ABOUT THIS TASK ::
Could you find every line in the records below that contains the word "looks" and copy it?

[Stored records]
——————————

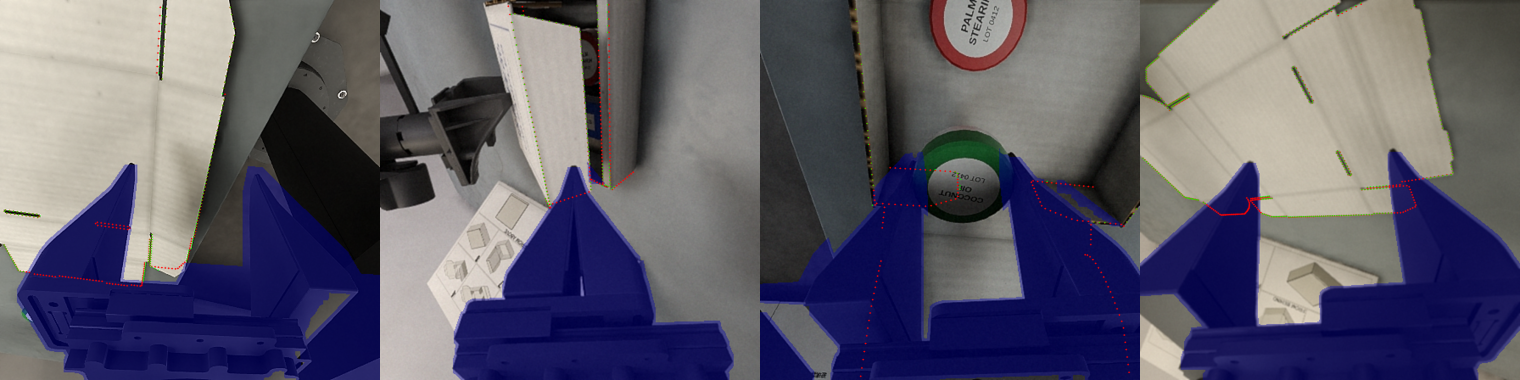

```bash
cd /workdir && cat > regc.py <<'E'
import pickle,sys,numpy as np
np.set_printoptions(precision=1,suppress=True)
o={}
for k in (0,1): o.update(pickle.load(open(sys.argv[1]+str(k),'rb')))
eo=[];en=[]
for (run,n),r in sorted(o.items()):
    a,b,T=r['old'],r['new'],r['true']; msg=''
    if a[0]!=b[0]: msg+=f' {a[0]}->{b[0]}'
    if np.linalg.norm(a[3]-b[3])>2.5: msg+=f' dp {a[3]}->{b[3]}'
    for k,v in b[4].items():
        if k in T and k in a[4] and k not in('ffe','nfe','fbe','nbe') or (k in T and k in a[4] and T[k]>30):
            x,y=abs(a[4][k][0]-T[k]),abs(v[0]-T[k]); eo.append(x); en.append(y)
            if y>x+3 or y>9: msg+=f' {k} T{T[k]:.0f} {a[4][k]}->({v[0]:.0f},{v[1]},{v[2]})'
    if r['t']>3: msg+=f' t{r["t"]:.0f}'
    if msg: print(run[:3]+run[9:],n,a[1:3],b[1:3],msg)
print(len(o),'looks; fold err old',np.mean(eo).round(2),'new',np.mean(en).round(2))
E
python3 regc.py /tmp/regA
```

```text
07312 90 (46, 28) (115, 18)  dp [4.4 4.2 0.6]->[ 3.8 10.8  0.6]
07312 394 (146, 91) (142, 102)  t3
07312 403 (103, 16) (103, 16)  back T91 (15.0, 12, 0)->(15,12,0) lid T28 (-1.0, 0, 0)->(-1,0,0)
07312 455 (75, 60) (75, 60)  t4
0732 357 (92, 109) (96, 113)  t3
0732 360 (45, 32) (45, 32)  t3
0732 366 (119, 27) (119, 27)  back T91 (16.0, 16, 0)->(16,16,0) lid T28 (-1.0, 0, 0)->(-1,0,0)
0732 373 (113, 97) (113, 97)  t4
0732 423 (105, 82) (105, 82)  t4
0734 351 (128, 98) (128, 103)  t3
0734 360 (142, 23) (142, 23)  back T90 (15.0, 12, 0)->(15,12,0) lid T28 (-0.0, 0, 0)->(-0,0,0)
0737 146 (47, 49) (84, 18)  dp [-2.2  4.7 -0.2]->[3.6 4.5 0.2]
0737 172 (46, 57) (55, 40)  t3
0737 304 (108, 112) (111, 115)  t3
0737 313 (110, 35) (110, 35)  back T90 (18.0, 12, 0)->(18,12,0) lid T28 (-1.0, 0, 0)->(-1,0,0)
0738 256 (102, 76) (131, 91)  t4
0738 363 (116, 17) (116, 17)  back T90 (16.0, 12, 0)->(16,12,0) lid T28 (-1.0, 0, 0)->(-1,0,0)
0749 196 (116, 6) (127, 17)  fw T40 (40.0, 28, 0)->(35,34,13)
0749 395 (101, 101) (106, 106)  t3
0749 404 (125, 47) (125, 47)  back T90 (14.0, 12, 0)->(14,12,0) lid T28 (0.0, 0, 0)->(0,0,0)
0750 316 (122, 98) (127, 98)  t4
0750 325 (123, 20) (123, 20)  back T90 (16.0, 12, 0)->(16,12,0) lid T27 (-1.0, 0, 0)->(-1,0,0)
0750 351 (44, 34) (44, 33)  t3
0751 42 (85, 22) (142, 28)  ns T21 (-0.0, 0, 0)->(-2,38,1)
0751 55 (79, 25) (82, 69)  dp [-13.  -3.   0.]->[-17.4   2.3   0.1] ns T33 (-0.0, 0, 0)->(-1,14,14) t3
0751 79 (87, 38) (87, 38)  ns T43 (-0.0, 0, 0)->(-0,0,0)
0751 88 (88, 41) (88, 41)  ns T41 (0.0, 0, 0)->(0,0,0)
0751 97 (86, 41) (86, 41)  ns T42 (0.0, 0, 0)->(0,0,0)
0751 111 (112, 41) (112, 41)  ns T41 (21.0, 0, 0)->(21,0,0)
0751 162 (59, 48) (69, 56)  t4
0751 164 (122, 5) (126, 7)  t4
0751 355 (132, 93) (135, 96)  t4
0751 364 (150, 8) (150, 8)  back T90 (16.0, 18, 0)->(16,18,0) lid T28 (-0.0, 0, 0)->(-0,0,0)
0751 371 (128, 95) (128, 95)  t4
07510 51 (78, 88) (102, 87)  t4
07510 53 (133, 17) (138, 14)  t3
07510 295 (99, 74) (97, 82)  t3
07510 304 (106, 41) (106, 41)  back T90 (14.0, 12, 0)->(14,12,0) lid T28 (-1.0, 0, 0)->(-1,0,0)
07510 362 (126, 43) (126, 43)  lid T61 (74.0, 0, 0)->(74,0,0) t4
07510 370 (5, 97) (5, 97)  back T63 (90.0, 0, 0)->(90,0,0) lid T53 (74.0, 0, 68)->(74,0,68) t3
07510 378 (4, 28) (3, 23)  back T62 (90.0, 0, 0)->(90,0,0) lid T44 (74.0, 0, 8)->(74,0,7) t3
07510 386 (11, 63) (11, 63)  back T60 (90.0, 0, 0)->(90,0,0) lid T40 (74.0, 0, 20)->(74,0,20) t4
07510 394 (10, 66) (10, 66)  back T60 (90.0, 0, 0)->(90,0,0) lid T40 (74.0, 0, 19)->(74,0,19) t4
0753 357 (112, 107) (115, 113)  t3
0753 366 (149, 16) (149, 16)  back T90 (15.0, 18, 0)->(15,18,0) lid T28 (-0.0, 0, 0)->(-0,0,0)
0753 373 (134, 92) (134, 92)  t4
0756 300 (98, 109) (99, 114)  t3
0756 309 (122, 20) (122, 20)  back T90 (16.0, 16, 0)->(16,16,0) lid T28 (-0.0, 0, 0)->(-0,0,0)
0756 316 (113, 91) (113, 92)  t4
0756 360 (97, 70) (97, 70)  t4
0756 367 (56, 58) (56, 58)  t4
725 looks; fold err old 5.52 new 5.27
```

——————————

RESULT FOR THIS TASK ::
print(len(o),'looks; fold err old',np.mean(eo).round(2),'new',np.mean(en).round(2))
725 looks; fold err old 5.52 new 5.27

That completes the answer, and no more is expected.